In these, knowing the Bj and the i low-order bits of the Aj lets us compute the right-hand side to i+1 low-order bits, thus the left-hand side to i+1 low-order bits, thus the Ai to ì+1 low-order bits using the invert matrix/equations already in the question.

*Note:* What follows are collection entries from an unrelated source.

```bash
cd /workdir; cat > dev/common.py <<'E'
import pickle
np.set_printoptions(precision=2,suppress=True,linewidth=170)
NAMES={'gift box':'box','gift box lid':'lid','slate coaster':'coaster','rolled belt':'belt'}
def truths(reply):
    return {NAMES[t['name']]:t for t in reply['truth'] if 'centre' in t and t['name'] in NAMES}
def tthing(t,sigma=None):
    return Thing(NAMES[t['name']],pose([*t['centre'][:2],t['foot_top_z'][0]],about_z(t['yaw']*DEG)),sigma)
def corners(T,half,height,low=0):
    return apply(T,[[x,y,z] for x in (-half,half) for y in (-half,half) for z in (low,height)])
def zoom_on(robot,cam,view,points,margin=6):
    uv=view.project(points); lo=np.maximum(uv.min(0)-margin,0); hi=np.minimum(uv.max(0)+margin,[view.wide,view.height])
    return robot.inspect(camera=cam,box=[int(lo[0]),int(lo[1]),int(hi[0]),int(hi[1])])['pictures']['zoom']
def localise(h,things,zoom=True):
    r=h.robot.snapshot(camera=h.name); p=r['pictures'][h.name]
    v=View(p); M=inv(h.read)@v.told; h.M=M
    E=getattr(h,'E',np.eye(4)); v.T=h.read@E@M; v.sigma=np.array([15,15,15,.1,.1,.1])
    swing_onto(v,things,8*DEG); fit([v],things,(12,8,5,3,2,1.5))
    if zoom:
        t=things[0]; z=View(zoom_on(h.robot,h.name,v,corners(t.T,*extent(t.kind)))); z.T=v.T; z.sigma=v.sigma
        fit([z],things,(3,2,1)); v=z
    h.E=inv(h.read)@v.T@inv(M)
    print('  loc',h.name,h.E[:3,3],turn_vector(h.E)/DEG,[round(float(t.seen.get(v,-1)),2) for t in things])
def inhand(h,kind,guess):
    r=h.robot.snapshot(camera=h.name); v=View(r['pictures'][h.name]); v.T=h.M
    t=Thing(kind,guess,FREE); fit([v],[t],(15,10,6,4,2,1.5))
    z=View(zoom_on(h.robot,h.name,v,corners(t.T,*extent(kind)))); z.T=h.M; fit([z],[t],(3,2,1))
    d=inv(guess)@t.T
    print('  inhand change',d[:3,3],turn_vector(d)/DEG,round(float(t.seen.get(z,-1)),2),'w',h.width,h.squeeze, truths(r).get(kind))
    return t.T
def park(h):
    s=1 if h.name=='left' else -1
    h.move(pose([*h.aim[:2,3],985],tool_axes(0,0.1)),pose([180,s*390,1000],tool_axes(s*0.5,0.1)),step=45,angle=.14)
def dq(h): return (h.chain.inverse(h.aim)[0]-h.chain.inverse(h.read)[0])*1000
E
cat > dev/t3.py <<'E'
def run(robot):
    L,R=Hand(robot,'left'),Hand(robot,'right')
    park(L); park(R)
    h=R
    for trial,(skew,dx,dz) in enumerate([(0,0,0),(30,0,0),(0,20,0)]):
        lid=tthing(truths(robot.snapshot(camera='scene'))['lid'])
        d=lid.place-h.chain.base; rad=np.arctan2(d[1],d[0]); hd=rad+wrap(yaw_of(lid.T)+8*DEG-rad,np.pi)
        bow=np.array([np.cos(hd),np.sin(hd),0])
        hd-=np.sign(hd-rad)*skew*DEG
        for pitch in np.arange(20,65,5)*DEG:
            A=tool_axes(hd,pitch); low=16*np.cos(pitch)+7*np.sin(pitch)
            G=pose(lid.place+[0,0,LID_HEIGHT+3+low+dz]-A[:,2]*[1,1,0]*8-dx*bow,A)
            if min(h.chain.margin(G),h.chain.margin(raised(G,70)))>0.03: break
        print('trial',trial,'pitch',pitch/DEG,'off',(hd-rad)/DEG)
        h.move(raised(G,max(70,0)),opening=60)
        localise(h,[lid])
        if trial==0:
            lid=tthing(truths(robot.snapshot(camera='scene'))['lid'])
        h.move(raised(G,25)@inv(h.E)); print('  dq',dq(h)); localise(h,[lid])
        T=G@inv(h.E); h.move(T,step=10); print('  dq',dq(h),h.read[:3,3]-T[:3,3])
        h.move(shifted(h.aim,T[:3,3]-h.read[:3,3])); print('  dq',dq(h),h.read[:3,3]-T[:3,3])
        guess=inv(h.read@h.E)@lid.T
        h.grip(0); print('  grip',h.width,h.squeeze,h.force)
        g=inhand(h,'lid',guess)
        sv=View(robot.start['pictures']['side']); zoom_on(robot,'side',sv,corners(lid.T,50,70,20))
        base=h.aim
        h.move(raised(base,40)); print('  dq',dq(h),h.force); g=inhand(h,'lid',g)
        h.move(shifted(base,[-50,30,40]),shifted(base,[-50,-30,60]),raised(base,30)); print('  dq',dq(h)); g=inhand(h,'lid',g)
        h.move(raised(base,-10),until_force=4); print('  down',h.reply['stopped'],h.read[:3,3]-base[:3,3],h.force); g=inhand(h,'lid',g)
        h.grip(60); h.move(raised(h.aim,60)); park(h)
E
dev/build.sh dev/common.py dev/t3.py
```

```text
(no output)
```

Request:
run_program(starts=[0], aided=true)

We can apply this for ì from 0 to n-1 to fully invert the function. Baring mistakes, code could be (not tested):

function inv_tfunc([B0, B1, B2, B3, B4, B5, B6, B7]) {
    M = (((1<<(n-1))-1)<<1)+1; // mask for  n  bits
    A0 = A1 = A2 = A3 = A4 = A5 = A6 = A7 = 0; // initial value is immaterial
    for (i = 0; i < n; i = i + 1) {
        C0 = (B0^(maj(A3,A4,A5)<<1))&M;
        C1 = (B1^(maj(B0,A6,A7)<<1))&M;
        C2 = (B2^(maj(B1,A0,A1)<<1))&M;
        C3 = (B3^(maj(B2,A2,A3)<<1))&M;
        C4 = (B4^(maj(B3,A4,A5)<<1))&M;
        C5 = (B5^(maj(B4,A6,A7)<<1))&M;
        C6 = (B6^(maj(B5,A0,A1)<<1))&M;
        C7 = (B7^(maj(B6,A2,A3)<<1))&M;
        A0 = C1^C2^C4^C5^C7;
        A1 = C2^C3^C5^C6^C0;
        A2 = C3^C4^C6^C7^C1;
        A3 = C4^C5^C7^C0^C2;
        A4 = C5^C6^C0^C1^C3;
        A5 = C6^C7^C1^C2^C4;
        A6 = C7^C0^C2^C3^C5;
        A7 = C0^C1^C3^C4^C6;
    }
    return [A0, A1, A2, A3, A4, A5, A6, A7];
}

Note: The (corrected) expression for M builds a mask with the low-order n bit(s) set, assuming that the type of integers has at least (and including) n bits. The &M insures that variables stay within n bits. If variables have exactly n bits (e.g. in C uint32_t variables with n = 32), we can do without M and &M. If variables have some fixed width larger than n, we can deffer the &M to the return step.